The girl went to the clinic with a lesion on her finger, Dr. Reed said, and
bacterial cultures quickly ruled out tularemia and the plague. Biopsies of
lesions taken from the girl's mother showed a poxlike virus. Cultures from the
mother's virus and from the prairie dog matched and suggested an ailment from
the Orthopox family, Dr. Reed said.
"Right then we knew we had something interesting," he said. "We do lots and
lots of virus cultures. This was very unusual. There's nothing really in the
literature about prairie dogs having pox viruses."

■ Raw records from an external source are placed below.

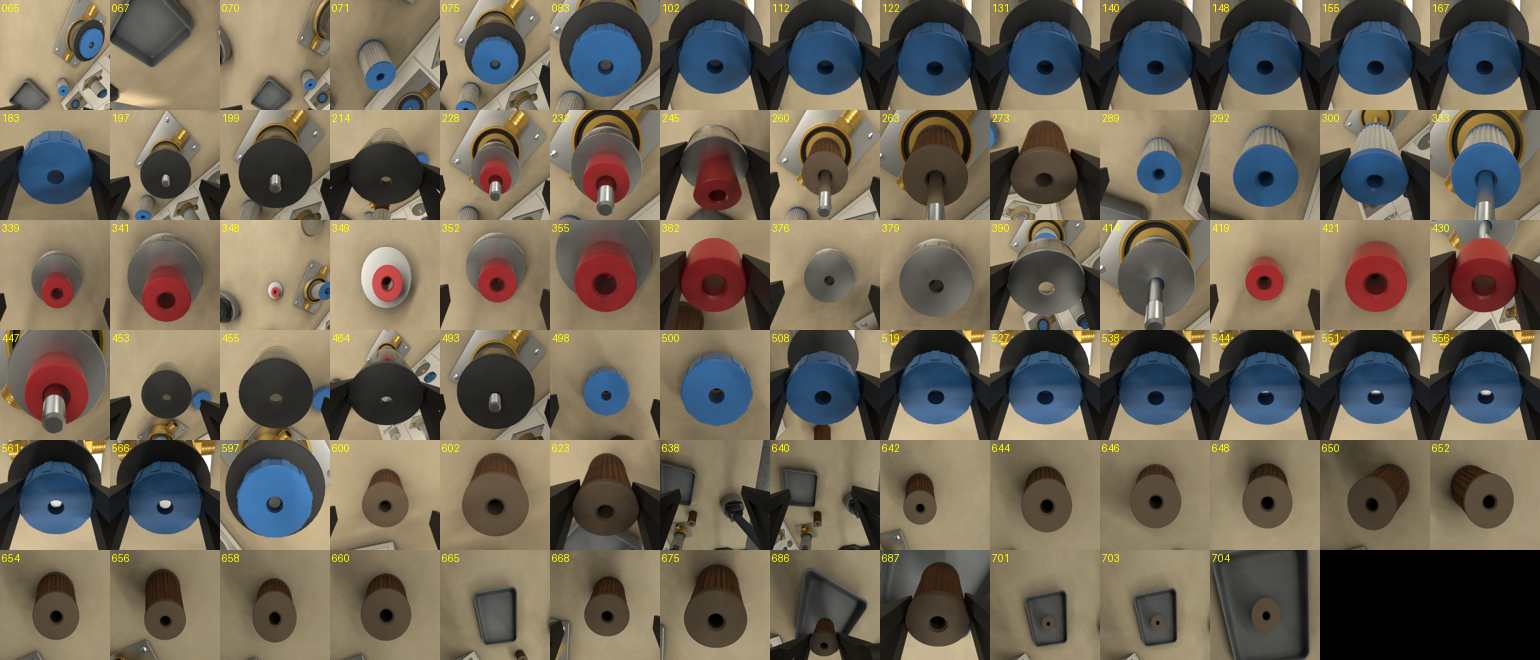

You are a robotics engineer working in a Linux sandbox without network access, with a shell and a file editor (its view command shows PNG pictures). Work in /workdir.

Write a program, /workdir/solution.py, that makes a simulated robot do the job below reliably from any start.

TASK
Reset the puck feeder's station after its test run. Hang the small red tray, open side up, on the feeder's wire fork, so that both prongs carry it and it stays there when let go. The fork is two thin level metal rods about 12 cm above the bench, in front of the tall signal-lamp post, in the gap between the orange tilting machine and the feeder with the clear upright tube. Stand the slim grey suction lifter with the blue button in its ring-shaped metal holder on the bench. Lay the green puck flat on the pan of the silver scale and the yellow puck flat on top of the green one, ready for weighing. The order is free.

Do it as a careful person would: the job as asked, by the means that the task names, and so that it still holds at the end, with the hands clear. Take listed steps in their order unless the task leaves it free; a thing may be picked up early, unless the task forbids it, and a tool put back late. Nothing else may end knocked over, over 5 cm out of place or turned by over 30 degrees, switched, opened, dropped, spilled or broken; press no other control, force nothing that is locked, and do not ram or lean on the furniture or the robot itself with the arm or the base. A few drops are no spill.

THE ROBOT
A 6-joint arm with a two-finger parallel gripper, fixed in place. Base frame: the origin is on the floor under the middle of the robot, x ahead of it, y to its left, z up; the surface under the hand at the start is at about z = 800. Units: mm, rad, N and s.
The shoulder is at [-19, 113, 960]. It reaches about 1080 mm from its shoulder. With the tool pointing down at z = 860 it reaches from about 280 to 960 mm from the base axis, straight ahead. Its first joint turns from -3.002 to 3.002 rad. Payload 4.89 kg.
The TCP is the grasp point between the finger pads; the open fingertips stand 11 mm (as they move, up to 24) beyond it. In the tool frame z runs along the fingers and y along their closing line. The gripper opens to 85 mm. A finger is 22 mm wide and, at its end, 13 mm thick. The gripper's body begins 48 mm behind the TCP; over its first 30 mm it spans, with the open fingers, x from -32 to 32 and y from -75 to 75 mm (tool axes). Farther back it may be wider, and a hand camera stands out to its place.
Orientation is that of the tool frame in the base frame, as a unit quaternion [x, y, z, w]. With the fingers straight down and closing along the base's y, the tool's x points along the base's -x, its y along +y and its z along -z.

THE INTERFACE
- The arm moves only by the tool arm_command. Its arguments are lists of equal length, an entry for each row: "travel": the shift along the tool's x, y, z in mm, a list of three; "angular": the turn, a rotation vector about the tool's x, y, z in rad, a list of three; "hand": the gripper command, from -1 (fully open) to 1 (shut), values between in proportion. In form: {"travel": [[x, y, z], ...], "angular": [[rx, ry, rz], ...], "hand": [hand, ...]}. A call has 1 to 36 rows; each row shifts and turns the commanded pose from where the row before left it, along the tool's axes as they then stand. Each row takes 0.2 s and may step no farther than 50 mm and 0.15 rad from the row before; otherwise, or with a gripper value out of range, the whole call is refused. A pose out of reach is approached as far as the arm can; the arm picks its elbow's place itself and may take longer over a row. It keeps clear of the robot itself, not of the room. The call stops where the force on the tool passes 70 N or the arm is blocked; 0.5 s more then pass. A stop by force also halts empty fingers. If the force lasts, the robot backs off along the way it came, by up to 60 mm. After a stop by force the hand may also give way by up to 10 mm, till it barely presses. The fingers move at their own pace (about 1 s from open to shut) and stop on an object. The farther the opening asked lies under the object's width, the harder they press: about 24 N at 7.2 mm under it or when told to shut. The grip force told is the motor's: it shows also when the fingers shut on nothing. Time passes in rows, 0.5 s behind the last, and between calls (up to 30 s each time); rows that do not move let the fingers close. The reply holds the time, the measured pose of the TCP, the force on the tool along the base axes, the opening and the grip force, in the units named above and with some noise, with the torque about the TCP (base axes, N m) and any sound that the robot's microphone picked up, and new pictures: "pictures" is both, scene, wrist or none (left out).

When the clinic contacted the state health department, the doctors were told
of similar cases in the Milwaukee area and learned that the prairie dogs may
have been housed with Gambian rats through an exotic pet dealer in suburban
Chicago. "That really raised the suspicion that this was an old-world virus that
had made its way into the United States," Dr. Reed said.
The disease agency said that the prairie dogs were sold by a Milwaukee animal
distributor in May to two pet shops in the Milwaukee area and during a pet "swap
meet" in northern Wisconsin. The Milwaukee animal distributor obtained prairie
dogs and a Gambian giant rat, which was ill at the time, from a northern
Illinois animal distributor. Investigations are under way to trace the source of
the animals and to find where they went, Centers for Disease Control officials
said.
Preliminary information suggests that animals from this distributor may have
been sold in several other states, which the agency did not name.
Prairie dogs and Gambian rats are part of a wide array of exotic animals
feeding a growing and diversifying niche pet market, though some animal rights
advocates oppose their domestication.
Prairie dogs, plant-eating members of the squirrel family, are believed to
have a sophisticated communication system through smell and touch, and they are
known to burrow complex underground tunnel systems.
The rats, which grow to the size of small cats, eat pet food mixes as well as
fruits, vegetables and cooked meats.
"They are intelligent, social and can be very gentle if handled from an early
age," one enthusiast, Jazmyn Concolor, posted on the Web site www.altpet.net,
adding that one rat sleeps with a stuffed toy lion. "They are not pets for
everyone, requiring patience and understanding of their habits."
The disease centers urged people to avoid contact with prairie dogs and
Gambian rats that have missing patches of fur, rashes or discharges from their
eyes or nose, all signs of the illness. The agency also urged people to wash
their hands with soap and water after contact with any animal and to warn
doctors and hospitals in advance in seeking medical care if they thought they
might be infected.
Pet owners were strongly advised to call veterinarians to euthanize any
animals suspected of having monkeypox, but only after warning the veterinarians
so they can take precautions.
Infected people who are being treated outside hospitals should be isolated
and should not have guests until scabs from any lesions fall off. If no rash
develops, isolation is recommended until 10 days after the onset of symptoms.
Patients and their household members are advised to use vinyl or latex gloves
to handle scabs and to dispose of them in double plastic garbage bags. The bags
should be secured in garbage cans, away from potential contact with animals.
Infected people are advised to sleep alone and to wear surgical masks to
reduce risk of transmitting the virus.
Because the monkeypox virus can persist on surfaces and objects, pet owners
are advised to clean animal cages and bedding, and to use gloves in doing so.
The disease agency issued no specific treatment recommendations, but
scientists are testing an antiviral drug, cidofovir, for its efficacy.